Orlandi defende: O discurso polêmico dá a chance de reconhecimento dos sujeitos implicados no discurso; do locutor e do ouvinte e a alternância de papéis. Instaura a polissemia. O ouvinte, o aluno, pode ser autor – há chances de autonomia:

[...] uma maneira de [o professor] se colocar de forma polêmica é construir seu texto, seu discurso de maneira a expor-se a efeitos de sentidos possíveis, é deixar um espaço para a existência do ouvinte como ‘sujeito’. [...] é deixar espaço para o outro (o ouvinte) [...]. É saber ser ouvinte do próprio texto e do outro. (ORLANDI, 1996a, p.32).

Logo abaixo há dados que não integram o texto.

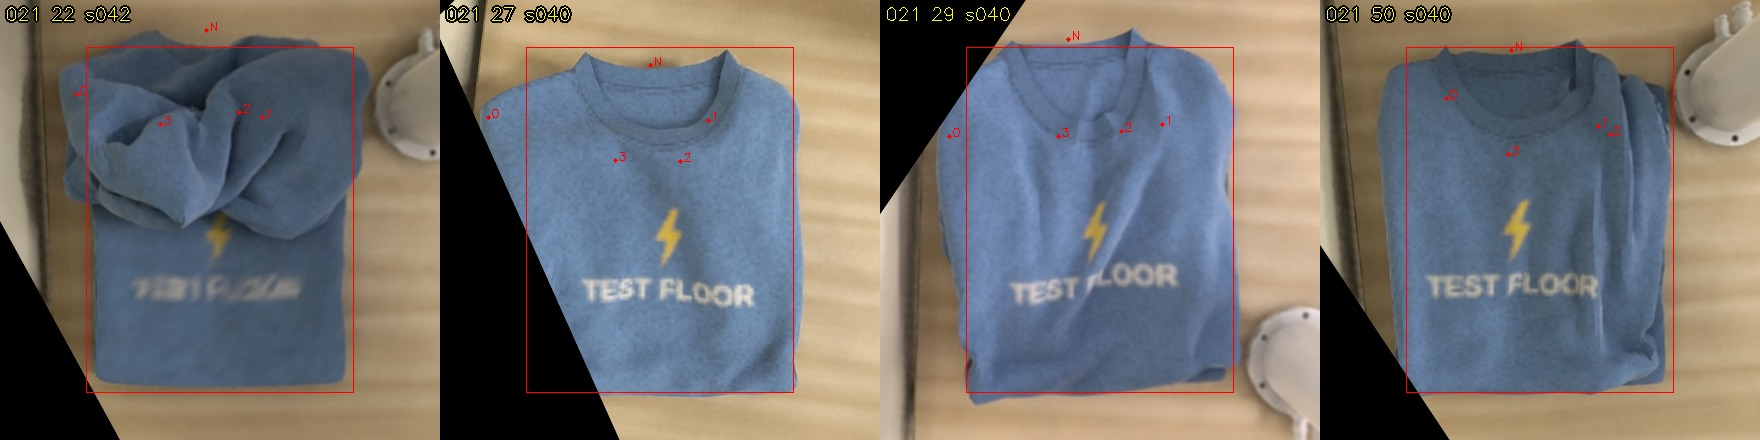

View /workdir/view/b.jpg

No exemplo acima há também evidência de que os efeitos de sentido são controlados – o que é ação do discurso autoritário: o pássaro ficou triste. Não pode ter ficado alegre. O que será que o menino terá pensado para responder de tal forma, quais conteúdos poderia imaginar para explicar a emoção atribuída? Não há espaço para tal, porque tristeza está colada ao acontecido com o pássaro e lido por nossa memória discursiva. Se polêmico, uma chance de autoria se instauraria.